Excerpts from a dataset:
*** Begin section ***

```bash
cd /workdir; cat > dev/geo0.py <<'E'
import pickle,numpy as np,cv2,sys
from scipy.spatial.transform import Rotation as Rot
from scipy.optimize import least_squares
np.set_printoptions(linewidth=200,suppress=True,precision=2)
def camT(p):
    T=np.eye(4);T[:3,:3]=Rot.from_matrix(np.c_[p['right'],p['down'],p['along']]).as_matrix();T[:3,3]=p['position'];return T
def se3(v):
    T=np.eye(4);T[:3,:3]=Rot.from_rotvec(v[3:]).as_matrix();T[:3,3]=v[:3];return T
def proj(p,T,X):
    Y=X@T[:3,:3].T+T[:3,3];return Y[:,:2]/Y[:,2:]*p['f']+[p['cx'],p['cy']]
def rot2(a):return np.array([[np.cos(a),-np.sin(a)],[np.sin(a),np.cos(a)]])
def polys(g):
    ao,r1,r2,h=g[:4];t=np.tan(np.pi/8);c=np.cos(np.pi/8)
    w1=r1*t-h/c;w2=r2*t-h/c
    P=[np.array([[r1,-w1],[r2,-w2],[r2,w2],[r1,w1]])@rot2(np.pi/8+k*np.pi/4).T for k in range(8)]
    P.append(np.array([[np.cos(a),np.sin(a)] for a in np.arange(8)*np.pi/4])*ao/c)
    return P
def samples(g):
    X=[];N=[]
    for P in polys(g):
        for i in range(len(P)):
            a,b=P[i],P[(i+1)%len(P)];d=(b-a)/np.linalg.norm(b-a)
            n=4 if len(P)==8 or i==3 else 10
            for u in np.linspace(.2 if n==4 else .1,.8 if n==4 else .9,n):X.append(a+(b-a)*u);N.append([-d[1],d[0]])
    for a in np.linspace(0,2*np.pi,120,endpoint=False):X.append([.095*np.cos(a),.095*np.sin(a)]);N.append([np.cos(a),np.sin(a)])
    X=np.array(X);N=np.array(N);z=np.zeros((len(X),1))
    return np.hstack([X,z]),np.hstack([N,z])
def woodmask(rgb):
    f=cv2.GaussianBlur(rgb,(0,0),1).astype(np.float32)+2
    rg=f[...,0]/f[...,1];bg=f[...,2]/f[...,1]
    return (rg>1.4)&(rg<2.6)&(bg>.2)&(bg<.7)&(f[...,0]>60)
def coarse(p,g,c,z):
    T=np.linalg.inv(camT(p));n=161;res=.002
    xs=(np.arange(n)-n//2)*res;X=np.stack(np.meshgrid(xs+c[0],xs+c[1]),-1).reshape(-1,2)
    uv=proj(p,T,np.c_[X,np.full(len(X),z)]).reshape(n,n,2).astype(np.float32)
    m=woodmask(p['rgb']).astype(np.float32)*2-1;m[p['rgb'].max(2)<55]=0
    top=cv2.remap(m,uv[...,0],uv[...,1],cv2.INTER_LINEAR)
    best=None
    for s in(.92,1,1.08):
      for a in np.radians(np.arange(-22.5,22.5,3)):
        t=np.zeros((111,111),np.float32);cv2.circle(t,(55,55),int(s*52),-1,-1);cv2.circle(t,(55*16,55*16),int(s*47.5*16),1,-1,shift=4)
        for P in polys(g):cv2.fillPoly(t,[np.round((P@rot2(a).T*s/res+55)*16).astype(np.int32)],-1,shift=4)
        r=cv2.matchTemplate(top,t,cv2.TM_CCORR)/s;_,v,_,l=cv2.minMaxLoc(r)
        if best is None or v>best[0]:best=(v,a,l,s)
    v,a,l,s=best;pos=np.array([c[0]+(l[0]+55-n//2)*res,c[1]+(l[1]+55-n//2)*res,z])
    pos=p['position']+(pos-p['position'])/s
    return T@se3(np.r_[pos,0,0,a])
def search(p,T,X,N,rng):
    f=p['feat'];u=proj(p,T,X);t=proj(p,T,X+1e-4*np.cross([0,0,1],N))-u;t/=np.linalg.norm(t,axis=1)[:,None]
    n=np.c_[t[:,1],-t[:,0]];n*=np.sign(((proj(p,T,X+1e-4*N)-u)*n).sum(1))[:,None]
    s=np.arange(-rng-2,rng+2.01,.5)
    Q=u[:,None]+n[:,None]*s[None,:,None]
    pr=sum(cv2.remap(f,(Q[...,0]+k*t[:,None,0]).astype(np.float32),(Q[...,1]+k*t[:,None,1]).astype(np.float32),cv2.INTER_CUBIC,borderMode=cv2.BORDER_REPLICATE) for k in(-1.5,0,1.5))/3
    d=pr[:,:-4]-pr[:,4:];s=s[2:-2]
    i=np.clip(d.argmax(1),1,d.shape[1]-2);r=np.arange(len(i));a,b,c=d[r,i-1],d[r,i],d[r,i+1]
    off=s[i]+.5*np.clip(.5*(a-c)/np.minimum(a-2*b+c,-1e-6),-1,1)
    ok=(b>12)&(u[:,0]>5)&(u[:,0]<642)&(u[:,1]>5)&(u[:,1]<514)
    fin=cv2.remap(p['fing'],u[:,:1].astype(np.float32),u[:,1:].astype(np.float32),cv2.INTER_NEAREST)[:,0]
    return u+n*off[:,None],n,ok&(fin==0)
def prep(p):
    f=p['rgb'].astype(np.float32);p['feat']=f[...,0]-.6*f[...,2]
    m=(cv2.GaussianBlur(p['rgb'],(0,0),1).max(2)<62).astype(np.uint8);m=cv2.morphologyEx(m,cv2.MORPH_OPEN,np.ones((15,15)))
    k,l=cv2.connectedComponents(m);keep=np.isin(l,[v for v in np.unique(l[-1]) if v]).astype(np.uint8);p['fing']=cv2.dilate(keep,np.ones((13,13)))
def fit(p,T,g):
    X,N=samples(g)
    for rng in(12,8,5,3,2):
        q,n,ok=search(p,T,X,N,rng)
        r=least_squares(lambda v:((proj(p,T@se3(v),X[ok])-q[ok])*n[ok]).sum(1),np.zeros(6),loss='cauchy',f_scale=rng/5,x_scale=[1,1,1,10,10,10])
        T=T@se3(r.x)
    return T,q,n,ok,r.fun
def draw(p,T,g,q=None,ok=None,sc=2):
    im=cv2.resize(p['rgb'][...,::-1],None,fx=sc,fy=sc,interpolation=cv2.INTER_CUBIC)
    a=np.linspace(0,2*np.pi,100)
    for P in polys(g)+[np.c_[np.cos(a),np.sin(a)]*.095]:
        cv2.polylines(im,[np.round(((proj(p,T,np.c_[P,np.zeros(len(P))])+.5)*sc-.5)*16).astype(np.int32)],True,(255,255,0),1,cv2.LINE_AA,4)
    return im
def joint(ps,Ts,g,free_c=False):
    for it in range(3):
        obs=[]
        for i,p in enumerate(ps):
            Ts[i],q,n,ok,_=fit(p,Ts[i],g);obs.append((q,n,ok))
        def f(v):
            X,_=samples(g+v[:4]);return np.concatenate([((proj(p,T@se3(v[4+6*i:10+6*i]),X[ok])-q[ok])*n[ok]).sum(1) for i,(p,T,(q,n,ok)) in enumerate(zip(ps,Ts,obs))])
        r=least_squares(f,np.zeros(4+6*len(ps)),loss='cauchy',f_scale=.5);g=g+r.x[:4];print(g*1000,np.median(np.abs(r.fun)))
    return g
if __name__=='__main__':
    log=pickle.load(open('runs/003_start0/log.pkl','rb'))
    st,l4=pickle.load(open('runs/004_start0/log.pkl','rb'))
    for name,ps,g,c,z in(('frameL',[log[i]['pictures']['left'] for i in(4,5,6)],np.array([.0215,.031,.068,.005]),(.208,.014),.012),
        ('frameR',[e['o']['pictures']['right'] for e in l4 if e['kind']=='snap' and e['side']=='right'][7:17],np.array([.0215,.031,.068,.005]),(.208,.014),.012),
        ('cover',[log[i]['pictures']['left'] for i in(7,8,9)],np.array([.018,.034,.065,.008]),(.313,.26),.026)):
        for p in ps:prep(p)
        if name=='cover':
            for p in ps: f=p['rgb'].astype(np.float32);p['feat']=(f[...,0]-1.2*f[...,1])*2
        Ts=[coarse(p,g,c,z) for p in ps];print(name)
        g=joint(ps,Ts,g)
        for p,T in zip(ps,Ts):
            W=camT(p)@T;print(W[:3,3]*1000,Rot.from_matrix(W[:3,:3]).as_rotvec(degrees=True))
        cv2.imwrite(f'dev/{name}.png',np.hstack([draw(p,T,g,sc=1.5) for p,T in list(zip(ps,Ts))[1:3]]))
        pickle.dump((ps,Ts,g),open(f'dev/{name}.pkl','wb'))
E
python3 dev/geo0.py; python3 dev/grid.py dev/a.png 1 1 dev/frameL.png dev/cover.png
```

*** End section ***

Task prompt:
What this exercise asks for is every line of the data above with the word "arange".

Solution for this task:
    P.append(np.array([[np.cos(a),np.sin(a)] for a in np.arange(8)*np.pi/4])*ao/c)
    xs=(np.arange(n)-n//2)*res;X=np.stack(np.meshgrid(xs+c[0],xs+c[1]),-1).reshape(-1,2)
      for a in np.radians(np.arange(-22.5,22.5,3)):
    s=np.arange(-rng-2,rng+2.01,.5)
    i=np.clip(d.argmax(1),1,d.shape[1]-2);r=np.arange(len(i));a,b,c=d[r,i-1],d[r,i],d[r,i+1]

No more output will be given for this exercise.